Still, all aforementioned authors and their respective texts are only commonly referred to as being “authors”, and authoritative, because many people have individually constructed meaning from their work.  In the constructivist paradigm, there exists no objective reality, only that which each individual perceives based on the process of accommodation within their own schema.  If there is no accommodation, there is no understanding, no relevance and in essence no creation of shared knowledge and/or no creation or re-creation of text.  From the constructivist perspective it is the reader who authors meaning from the text; however, the text that the reader authored isn’t necessarily the same as the person whom we credit as “author”.  We all construct meaning differently based on our understanding, experiences and many other attributes that make us individuals and not clones.  Fosnot speaks of these competing readings of the same text by different individuals,  further characterized by different interpretations, and therefore created, ultimately, by different authors of meaning: “Since the process of construction is adaptive in nature and requires self-reorganization, cultural knowledge that is assumed to be held by members of the culture is in reality only a dynamically evolving, negotiated interaction of individual interpretations, transformations, and constructions. At most, cultural knowledge can only be assumed, or “taken-as-shared,” by its members.”

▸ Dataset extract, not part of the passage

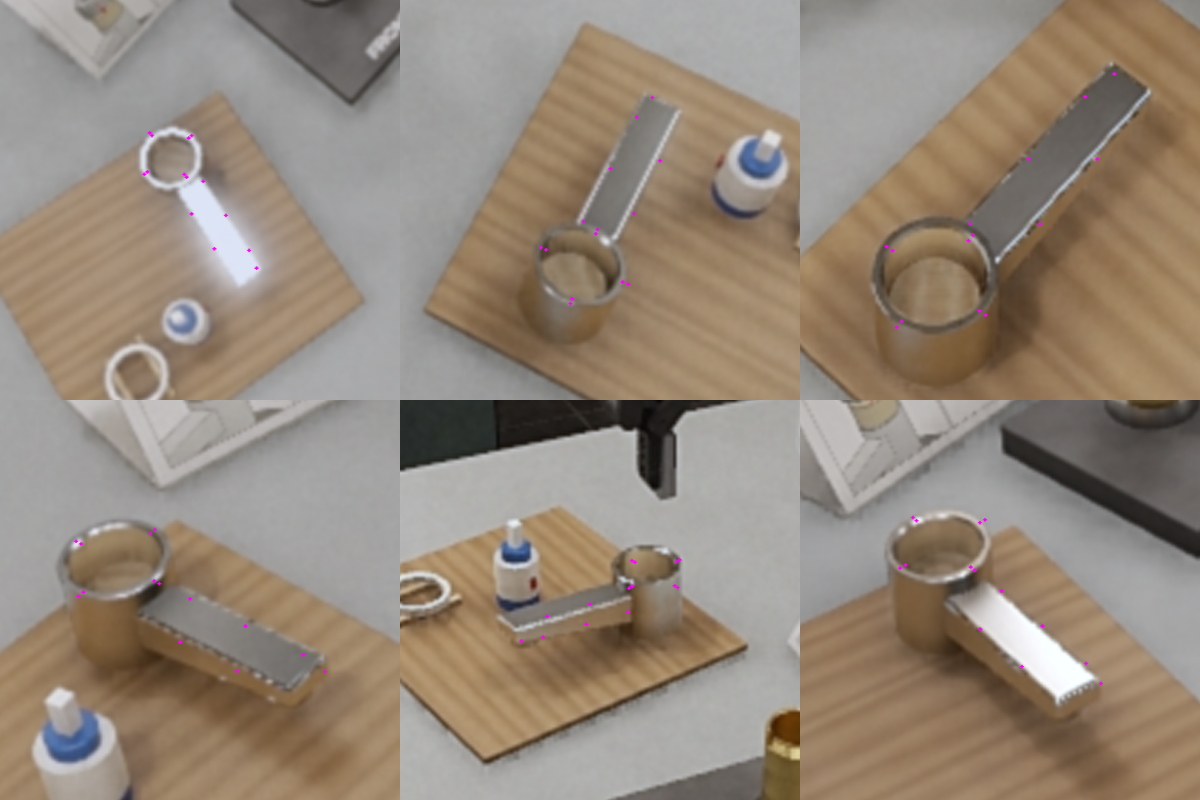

As noted earlier, there are political implications concerning the word “author”.  For David Bowie, and his estate, it is financially advantageous for him, and only him, to receive acknowledgement and credit for what he is claimed to author.  We live in a liberal capitalist culture where individualism is seen as sacrosanct often at the expense of the common good; consequently, many contributing members of society have not been acknowledged for their efforts, of what they helped create under David Bowie’s name.  By signalling out one individual, we assign success and failure to individuals and negate the impact of an entire culture upon such outcomes.  Moving the focus away from individual author as originator of the text and placing it on a subject’s ability to comprehend the text makes it so that the originator is no longer lauded so much for his efforts as the readers are examined for either their ability or inability to authorize the text, as this just like the creation of the text is a cultural product.  And, it seems to me that just as the seeming originator of a text is a cultural product deserving of focus so too are the illiterate members a cultural product equally deserving of focus.  Why do only a few have access to the vast wealth of what has been achieved within the longstanding history of a culture and why are they, without the proper education or access, removed from the possibility of creating with it and being authoritative?

 

Sources:

Fosnot, Catherine Twomey. Constructivism (2005): Theory, Perspectives, and Practice, Second Edition (Kindle Locations 676-681). Teachers College Press. Kindle Edition.